Kesha and Golden, though … I tried to recall their faces, but had no luck. Even though I recalled some of that day perfectly, my brain didn't want to remember all of Golden and Kesha. Fear killed memory, and sometimes I wondered if that day in July truly happened.

“Can I get something to drink?” Colin shouted from the kitchen.

I slammed the top back on the box as though he'd found me flipping through
Hustler
. “Yeah,” I shouted back. “I'll be down in a minute.”

Fifteen minutes later, I jogged downstairs showered, dressed, and smelling of Flowerbomb.

Colin stood in the den, bent before my bookcase as he read the books' spines. “
A Wicked Liaison
,
The Playboy Sheikh's Virgin Stable Girl
,
The Naked Duke
…” He squinted at me. “Didn't figure you for the cheesy romance novel type.” He had changed into crisp khakis and a white long-sleeved Oxford shirt. His still-damp blond hair stuck to his scalp, and lather hid in his right ear.

“Virgin stable girls get my mind off murder,” I said. “Coffee?”

“Please.” He now stood before my wedding portrait. “He's a good-looking guy.”

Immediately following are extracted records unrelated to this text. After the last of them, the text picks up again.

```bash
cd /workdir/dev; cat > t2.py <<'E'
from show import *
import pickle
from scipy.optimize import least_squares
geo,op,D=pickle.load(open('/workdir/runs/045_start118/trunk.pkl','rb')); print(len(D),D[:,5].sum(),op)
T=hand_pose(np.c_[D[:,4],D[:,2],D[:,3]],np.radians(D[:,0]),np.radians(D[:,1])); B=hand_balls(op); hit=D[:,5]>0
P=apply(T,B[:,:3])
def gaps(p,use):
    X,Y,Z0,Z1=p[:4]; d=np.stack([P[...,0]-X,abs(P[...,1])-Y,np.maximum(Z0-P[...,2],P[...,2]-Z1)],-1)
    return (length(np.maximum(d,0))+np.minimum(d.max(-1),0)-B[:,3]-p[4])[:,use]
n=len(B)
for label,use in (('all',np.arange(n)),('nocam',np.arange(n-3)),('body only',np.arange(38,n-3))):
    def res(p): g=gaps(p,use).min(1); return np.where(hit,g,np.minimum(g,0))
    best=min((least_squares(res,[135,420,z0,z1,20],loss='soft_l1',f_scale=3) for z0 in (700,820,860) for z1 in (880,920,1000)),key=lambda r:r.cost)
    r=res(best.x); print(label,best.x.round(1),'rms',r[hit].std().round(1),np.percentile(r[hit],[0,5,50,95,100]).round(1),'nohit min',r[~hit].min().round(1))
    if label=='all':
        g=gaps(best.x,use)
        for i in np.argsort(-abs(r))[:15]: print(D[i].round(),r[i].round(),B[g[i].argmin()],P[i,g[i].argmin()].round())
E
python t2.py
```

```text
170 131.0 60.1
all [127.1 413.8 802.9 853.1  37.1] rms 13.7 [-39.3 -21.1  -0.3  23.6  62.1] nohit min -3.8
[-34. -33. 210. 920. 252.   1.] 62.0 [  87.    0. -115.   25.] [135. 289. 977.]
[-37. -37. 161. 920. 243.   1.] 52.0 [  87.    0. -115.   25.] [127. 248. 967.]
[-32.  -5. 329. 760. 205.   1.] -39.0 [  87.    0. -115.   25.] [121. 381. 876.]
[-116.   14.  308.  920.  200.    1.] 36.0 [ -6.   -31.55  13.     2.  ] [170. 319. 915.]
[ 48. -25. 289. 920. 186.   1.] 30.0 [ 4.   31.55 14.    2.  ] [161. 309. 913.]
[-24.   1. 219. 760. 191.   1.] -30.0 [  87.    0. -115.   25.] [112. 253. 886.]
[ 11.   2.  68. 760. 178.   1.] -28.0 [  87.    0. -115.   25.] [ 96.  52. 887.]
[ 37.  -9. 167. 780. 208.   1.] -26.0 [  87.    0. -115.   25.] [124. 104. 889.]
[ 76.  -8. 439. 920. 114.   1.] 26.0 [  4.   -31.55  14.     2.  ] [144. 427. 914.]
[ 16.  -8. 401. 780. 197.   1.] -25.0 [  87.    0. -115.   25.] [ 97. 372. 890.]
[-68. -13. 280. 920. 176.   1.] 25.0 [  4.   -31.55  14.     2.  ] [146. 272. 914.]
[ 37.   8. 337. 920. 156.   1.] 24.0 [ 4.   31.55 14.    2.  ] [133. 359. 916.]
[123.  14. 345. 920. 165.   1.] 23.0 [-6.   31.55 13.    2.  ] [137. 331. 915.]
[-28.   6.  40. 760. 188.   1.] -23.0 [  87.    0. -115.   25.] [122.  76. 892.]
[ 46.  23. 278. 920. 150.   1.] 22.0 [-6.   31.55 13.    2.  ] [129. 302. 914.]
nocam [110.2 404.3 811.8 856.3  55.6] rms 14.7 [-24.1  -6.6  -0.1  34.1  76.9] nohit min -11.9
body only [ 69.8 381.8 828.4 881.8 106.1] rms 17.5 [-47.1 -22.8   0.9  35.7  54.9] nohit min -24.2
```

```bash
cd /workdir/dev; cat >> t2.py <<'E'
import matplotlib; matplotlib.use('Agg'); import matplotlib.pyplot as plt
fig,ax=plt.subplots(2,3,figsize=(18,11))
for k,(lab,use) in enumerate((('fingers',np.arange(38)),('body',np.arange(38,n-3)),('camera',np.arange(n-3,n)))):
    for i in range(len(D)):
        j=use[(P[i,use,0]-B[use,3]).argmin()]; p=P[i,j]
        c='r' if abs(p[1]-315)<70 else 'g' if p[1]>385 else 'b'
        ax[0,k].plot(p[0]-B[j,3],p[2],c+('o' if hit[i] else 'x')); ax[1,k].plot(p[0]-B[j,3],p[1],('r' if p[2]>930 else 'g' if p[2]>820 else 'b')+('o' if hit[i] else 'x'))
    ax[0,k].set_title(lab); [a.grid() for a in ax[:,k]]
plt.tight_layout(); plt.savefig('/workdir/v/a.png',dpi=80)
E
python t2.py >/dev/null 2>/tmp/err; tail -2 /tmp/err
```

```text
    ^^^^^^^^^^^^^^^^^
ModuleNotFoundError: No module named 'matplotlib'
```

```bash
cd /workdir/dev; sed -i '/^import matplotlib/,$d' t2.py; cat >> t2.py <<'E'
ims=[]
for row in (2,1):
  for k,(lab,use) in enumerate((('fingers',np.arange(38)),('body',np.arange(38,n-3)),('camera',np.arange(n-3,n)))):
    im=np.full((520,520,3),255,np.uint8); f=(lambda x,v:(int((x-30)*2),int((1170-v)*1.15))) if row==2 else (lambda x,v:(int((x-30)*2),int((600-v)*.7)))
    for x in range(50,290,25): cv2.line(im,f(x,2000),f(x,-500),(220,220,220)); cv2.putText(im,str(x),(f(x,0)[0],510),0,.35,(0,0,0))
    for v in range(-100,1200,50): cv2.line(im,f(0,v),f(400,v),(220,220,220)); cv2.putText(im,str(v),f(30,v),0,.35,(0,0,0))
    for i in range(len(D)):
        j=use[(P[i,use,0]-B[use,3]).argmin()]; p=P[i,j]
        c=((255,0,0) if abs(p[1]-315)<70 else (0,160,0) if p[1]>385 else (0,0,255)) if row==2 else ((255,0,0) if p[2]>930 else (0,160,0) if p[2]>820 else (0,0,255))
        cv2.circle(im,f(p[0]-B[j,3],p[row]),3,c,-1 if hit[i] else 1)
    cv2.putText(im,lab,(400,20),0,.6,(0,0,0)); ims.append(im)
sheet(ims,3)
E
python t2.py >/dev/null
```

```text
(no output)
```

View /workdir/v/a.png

“Yes, he's aware,” I said, rolling my eyes. Skin medium-toasted, pecan-colored eyes, barely there mustache and goatee, lopsided smile, six-foot-three, 215 pounds. Yes, Greg and the entire world had noted his looks. Then, they all told me that I was a lucky girl. Yep, as lucky as Nancy Reagan getting lost in Watts on New Year's Eve.

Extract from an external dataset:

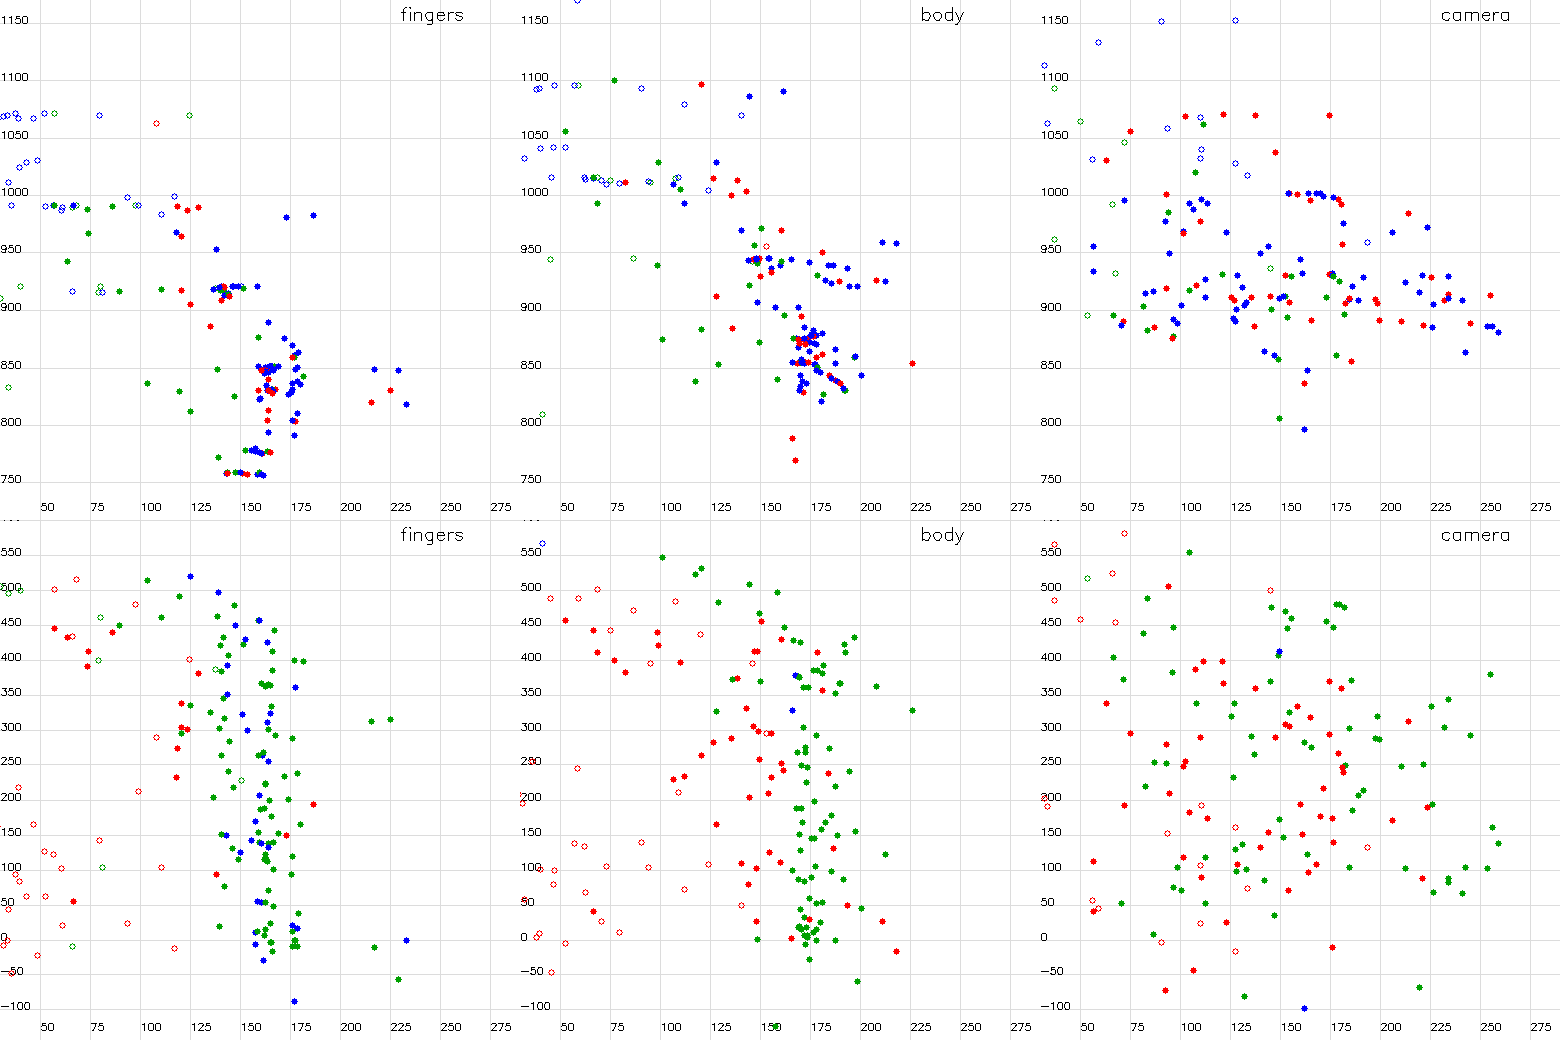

I glanced back at Colin and caught him staring at my ass—not in a scientific, detached “Oh, that's an ass” way. But in the “Damn, that's an ass” gaze that men sometimes lose themselves in. I wouldn't make anything of it since maybe it wasn't anything at all, just a look from a ho-hum-looking guy from Colorado. By his just looking, though, my hormones had startled awake and now jiggered through my bloodstream. Couldn't remember the last time I had caught a man admiring my body and me not being offended by his admiration.

So, I did the least erotic task I could manage: I busied myself with measuring water and coffee beans.

He picked up another picture, studied it, then slipped it back in its place. A moment later, he settled on a stool at the breakfast bar. “So when are you gonna tell me?”

I pointed at his right ear. “You have a little soap … When am I gonna tell you what?”

He swiped at the lather. “About your sister.” He nodded back at the photos on the mantel. “Cute picture of you and her at Disneyland. Big ears, big smiles. How old were you?”

I paused in my step, then restarted.
Sugar, cream, spoons …
“I was seven. She was twelve. And who told you that I had something to tell about my sister?”

“Pepe.”

I grabbed two mugs from the cupboard, then stared at him.

He had an expectant smile on his lips.

Seconds shimmied by. Coffee burbled into the pot. My stomach growled.

I pinched the bridge of my nose, then said, “There's really nothing to tell. We went to the liquor store that afternoon. She stole a pack of Starbursts and got caught by the guy who owned the place, Napoleon Crase—”

“Of Crase Parc and Promenade?”

“The one and only,” I said, pouring coffee into our cups. “Then, I ran home. Two hours later, my mother stepped through the front door and Tori was still gone. Mom went to go search for her, didn't find her, came back home to call the police and the cops kinda searched for her but…” I dumped one teaspoon of sugar into my mug. “I don't remember much about the scene at the liquor store. Her friends were there—they gave statements, but it didn't help.”